In that budget, Mr. Blanchard called for total state spending of $11.9 billion. Of that, $5.3 billion was in General Funds.
In contrast, Mr. Snyder’s latest budget calls for total state spending of $29.4 billion. Of that, a grand total of slightly more than $9 billion would come from the General Fund.
No, the increase is not all due to inflation. In fact, the biggest change in total state spending and revenues occurred after the voters approved the school financing changes in Proposal A in 1994. Just look at taxes with the increase in the sales tax and creation of the state property tax for education as part of the reforms: total state revenues spiked from $11.7 billion a few years before to $17.5 billion in 1994-95 mostly because school funding became mainly the province of the state. Spending, of course, followed suit.
And while the General Fund is larger in the latest budget proposal, at, again $9 billion, that is still about $800 million less than the state brought into the General Fund in 1999-2000. Of course, it is considerably larger than the $7.3 billion the state netted into the General Fund in 2009-10.
One other number to take note of: the percentage of spending due to federal revenues. In the latest budget proposed, the $20.8 billion in federal funds the state would receive would account for 40.8 percent of the total revenue in the budget. That is a decline from the 42.8 percent of total state revenues federal funds accounted for in 2009-10 (but a far cry from the 23.9 percent it represented in 1987-88, according to Senate Fiscal Agency numbers).

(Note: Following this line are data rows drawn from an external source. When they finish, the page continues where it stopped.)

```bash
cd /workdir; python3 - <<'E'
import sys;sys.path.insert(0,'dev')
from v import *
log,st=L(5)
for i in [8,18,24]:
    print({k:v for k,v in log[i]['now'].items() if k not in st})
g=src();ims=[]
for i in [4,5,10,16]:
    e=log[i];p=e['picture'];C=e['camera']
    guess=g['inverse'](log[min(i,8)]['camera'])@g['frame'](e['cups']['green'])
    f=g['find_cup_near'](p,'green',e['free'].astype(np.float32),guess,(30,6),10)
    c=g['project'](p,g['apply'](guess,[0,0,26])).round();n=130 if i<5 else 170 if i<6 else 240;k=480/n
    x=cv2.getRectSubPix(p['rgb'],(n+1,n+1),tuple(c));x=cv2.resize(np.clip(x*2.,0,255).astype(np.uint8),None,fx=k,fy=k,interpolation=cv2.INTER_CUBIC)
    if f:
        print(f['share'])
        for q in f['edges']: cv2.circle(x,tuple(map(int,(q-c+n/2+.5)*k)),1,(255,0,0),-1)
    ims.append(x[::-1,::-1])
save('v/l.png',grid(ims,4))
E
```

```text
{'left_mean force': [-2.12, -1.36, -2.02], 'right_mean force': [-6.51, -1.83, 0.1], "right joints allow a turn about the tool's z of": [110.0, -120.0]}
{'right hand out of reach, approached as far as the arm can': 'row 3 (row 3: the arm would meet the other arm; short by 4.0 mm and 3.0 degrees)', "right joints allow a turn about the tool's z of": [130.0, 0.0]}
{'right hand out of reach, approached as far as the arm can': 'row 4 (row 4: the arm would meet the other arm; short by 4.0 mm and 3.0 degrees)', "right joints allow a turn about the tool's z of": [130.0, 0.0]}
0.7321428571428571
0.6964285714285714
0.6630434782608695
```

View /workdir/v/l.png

That federal percentage, of course, is based on some big presumptions, namely that the Legislature goes along with Mr. Snyder’s proposals to increase state taxes for transportation and to increase Medicaid eligibility to persons earning 133 percent of the federal poverty level. Those fail, that throws the amount of federal money the state gets, as well as the percentage federal revenues contribute to the total.
Are there more numbers to peruse? Of course there are, but should you want to peruse them then you desperately need to get out and see a movie.
With one of the biggest proposals of 2013 announced, what are the odds that the Legislature will go along with Governor Rick Snyder on expanding eligibility for Medicaid? The current chatter is the governor will win this one.
Mr. Snyder joined five other Republican governors, including Ohio’s John Kasich, in announcing he wanted to expand Medicaid to those adults earning 133 percent of the federal poverty level or less. The proposal, part of the federal Affordable Care Act, could add more than 400,000 adults to Michigan’s Medicaid rolls, and Mr. Snyder said it makes sense both financially and for long-term health to enact the policy.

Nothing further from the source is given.